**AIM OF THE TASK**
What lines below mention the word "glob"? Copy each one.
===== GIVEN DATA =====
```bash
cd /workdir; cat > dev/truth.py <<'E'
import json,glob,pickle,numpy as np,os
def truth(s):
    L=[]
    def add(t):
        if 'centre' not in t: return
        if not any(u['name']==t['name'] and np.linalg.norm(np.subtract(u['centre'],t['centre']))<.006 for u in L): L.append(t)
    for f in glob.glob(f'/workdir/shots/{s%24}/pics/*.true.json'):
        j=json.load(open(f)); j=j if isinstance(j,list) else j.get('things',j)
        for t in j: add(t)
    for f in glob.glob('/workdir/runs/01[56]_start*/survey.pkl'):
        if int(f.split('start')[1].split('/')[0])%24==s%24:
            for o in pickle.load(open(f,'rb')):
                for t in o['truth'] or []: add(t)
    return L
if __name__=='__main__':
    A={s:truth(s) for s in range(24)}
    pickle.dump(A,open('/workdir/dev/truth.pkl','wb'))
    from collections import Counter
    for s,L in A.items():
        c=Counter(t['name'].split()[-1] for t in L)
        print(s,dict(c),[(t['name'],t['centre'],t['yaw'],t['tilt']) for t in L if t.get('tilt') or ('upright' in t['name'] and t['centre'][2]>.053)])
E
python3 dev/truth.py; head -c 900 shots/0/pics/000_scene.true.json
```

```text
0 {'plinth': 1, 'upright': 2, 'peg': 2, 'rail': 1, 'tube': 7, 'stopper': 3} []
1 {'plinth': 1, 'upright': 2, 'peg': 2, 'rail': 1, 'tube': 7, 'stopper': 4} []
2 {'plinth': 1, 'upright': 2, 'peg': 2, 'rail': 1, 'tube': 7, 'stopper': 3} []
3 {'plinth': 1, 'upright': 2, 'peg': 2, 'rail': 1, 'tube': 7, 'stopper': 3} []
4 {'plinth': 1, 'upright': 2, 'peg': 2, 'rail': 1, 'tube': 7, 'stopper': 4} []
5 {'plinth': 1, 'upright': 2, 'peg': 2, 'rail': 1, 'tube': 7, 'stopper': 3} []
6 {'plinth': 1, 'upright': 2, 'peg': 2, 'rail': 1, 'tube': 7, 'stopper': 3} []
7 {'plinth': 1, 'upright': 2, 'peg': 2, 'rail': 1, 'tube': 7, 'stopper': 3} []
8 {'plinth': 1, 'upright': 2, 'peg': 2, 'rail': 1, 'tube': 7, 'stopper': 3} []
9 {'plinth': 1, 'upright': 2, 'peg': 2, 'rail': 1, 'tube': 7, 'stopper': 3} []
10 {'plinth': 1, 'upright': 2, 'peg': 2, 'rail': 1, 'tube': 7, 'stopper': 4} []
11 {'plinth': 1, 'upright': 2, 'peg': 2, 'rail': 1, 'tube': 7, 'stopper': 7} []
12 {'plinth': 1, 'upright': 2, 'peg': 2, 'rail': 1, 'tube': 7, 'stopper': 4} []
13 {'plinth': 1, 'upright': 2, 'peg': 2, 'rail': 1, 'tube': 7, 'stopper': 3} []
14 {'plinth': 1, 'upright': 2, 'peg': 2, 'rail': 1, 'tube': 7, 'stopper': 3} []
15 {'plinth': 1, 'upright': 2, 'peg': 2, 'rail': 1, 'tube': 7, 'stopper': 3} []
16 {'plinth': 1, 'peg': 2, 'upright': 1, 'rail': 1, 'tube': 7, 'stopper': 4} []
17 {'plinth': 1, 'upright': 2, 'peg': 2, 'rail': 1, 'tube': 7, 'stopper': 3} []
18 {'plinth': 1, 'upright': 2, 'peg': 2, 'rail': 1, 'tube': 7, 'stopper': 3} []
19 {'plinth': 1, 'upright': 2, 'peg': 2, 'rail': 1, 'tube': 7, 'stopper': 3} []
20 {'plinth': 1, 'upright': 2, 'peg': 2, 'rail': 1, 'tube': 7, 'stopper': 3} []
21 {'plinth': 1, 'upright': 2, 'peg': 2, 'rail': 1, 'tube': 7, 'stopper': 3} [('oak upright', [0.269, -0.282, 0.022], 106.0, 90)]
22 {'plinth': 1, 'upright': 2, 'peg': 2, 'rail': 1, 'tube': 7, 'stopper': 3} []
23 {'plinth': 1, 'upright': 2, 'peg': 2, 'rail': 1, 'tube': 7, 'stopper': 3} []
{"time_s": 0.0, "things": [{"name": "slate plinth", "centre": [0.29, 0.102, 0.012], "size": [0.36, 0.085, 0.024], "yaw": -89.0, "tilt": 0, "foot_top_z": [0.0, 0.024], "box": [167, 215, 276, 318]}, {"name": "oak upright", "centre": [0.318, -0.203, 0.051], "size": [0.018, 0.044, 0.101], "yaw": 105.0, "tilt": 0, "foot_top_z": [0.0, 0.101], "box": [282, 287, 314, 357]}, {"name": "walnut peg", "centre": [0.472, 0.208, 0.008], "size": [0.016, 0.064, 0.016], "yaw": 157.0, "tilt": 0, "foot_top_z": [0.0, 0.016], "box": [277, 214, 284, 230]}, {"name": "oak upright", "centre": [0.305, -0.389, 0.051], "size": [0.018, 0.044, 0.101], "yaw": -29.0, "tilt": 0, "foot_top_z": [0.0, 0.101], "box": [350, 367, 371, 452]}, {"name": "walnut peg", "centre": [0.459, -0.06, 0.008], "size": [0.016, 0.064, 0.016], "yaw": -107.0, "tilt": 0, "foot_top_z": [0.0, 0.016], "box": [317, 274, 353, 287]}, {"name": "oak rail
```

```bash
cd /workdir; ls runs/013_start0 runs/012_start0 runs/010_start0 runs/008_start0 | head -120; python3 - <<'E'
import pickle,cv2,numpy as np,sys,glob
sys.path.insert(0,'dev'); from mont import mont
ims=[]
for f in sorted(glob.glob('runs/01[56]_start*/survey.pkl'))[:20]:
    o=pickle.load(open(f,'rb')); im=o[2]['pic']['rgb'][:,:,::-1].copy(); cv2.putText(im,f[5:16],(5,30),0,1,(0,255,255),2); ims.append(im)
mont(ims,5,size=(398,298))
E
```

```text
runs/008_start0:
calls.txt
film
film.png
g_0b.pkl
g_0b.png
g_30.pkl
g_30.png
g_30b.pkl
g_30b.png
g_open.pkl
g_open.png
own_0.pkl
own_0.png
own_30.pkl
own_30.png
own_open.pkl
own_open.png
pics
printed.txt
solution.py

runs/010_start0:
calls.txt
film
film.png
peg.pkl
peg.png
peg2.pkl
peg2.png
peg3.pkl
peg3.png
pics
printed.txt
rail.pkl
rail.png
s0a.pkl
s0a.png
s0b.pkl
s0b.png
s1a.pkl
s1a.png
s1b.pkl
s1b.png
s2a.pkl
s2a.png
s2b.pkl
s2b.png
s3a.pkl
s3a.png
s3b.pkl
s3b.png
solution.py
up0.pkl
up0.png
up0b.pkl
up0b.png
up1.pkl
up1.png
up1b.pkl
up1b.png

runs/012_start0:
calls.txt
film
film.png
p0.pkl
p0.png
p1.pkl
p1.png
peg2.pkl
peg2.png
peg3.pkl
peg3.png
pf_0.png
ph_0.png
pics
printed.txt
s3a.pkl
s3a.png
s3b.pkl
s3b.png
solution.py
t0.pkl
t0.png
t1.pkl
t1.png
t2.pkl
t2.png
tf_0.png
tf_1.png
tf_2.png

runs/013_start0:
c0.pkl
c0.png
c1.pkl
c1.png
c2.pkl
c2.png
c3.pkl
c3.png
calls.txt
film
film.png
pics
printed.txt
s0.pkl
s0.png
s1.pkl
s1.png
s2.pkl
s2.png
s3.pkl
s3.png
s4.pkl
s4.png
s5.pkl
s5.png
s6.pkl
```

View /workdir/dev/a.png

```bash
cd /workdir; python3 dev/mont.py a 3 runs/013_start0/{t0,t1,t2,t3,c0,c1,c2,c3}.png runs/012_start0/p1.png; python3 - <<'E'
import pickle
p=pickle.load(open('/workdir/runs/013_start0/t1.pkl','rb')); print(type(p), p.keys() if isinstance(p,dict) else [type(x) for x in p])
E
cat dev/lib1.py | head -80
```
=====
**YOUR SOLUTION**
import json,glob,pickle,numpy as np,os
    for f in glob.glob(f'/workdir/shots/{s%24}/pics/*.true.json'):
    for f in glob.glob('/workdir/runs/01[56]_start*/survey.pkl'):
import pickle,cv2,numpy as np,sys,glob
for f in sorted(glob.glob('runs/01[56]_start*/survey.pkl'))[:20]:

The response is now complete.